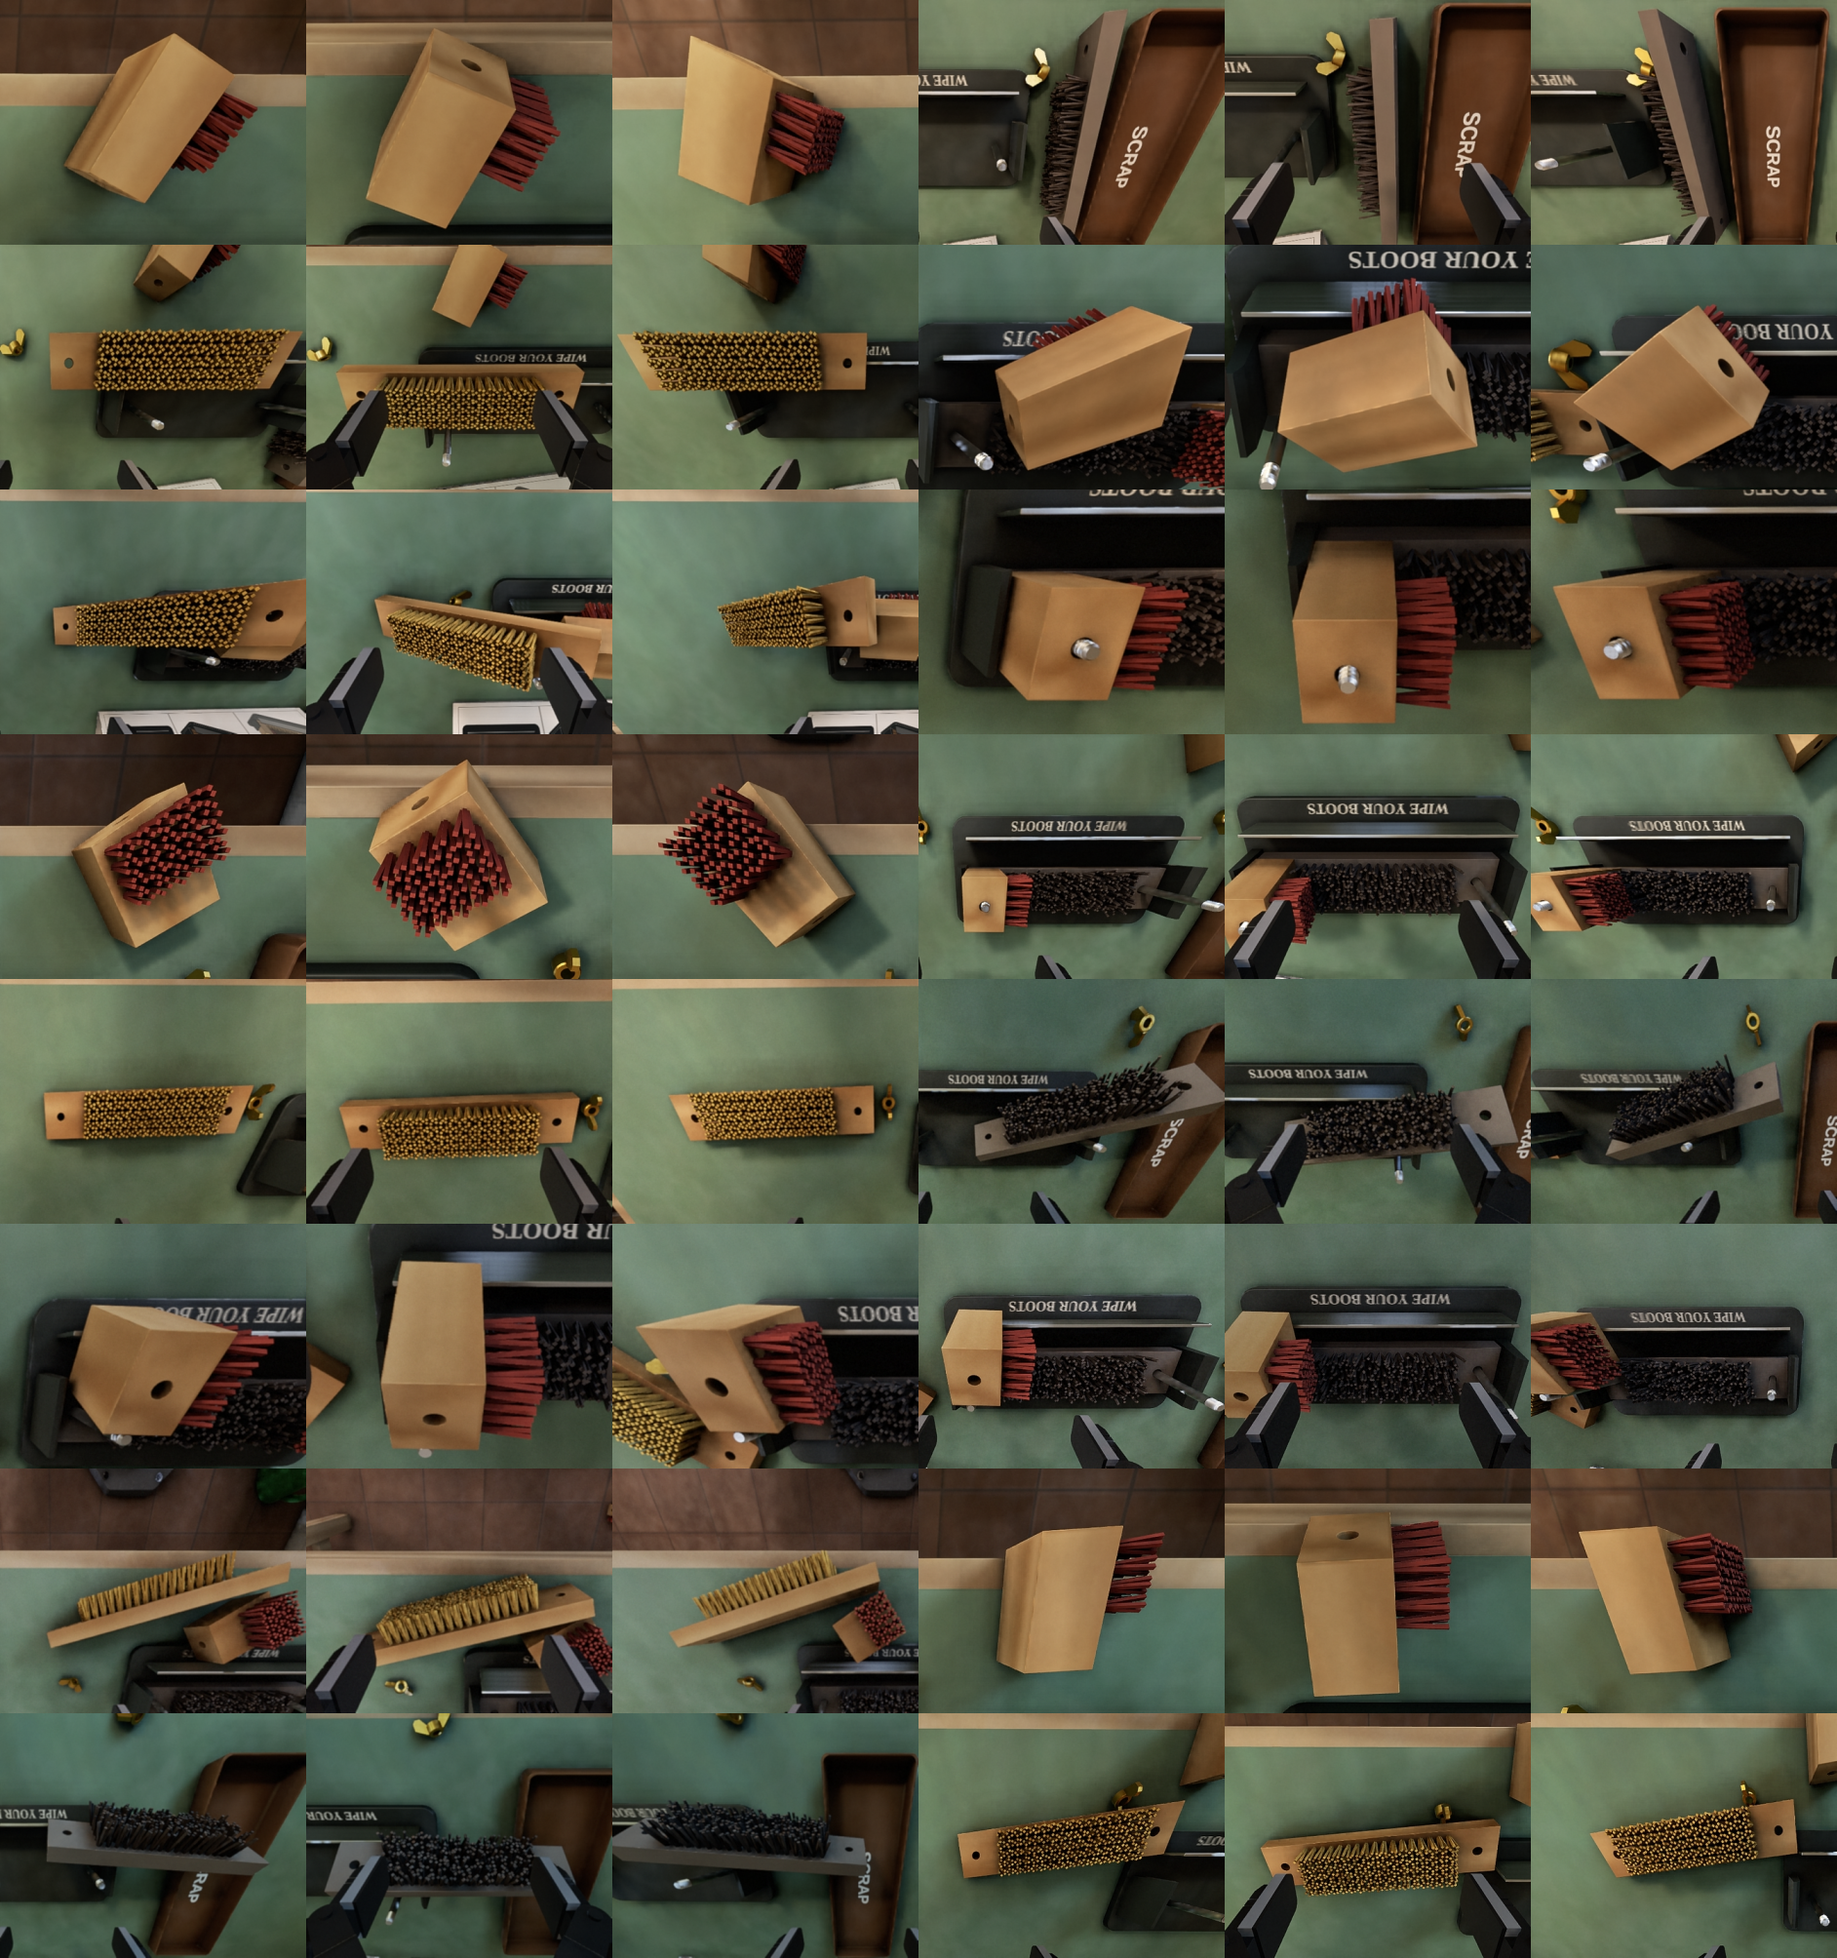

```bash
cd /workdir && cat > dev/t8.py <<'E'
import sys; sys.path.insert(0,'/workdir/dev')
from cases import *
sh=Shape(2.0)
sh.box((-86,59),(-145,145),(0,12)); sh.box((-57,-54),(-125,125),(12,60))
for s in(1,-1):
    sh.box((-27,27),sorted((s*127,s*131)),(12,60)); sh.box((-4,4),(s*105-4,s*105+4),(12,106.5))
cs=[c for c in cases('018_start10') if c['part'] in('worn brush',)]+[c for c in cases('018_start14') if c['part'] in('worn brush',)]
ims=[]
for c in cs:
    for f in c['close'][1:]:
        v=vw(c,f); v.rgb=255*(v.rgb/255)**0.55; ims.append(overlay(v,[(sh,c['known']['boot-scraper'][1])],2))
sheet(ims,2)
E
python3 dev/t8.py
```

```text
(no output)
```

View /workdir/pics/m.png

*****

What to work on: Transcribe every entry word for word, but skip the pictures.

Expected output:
```bash
cd /workdir && cat > dev/t8.py <<'E'
import sys; sys.path.insert(0,'/workdir/dev')
from cases import *
sh=Shape(2.0)
sh.box((-86,59),(-145,145),(0,12)); sh.box((-57,-54),(-125,125),(12,60))
for s in(1,-1):
    sh.box((-27,27),sorted((s*127,s*131)),(12,60)); sh.box((-4,4),(s*105-4,s*105+4),(12,106.5))
cs=[c for c in cases('018_start10') if c['part'] in('worn brush',)]+[c for c in cases('018_start14') if c['part'] in('worn brush',)]
ims=[]
for c in cs:
    for f in c['close'][1:]:
        v=vw(c,f); v.rgb=255*(v.rgb/255)**0.55; ims.append(overlay(v,[(sh,c['known']['boot-scraper'][1])],2))
sheet(ims,2)
E
python3 dev/t8.py
```

```text
(no output)
```

View /workdir/pics/m.png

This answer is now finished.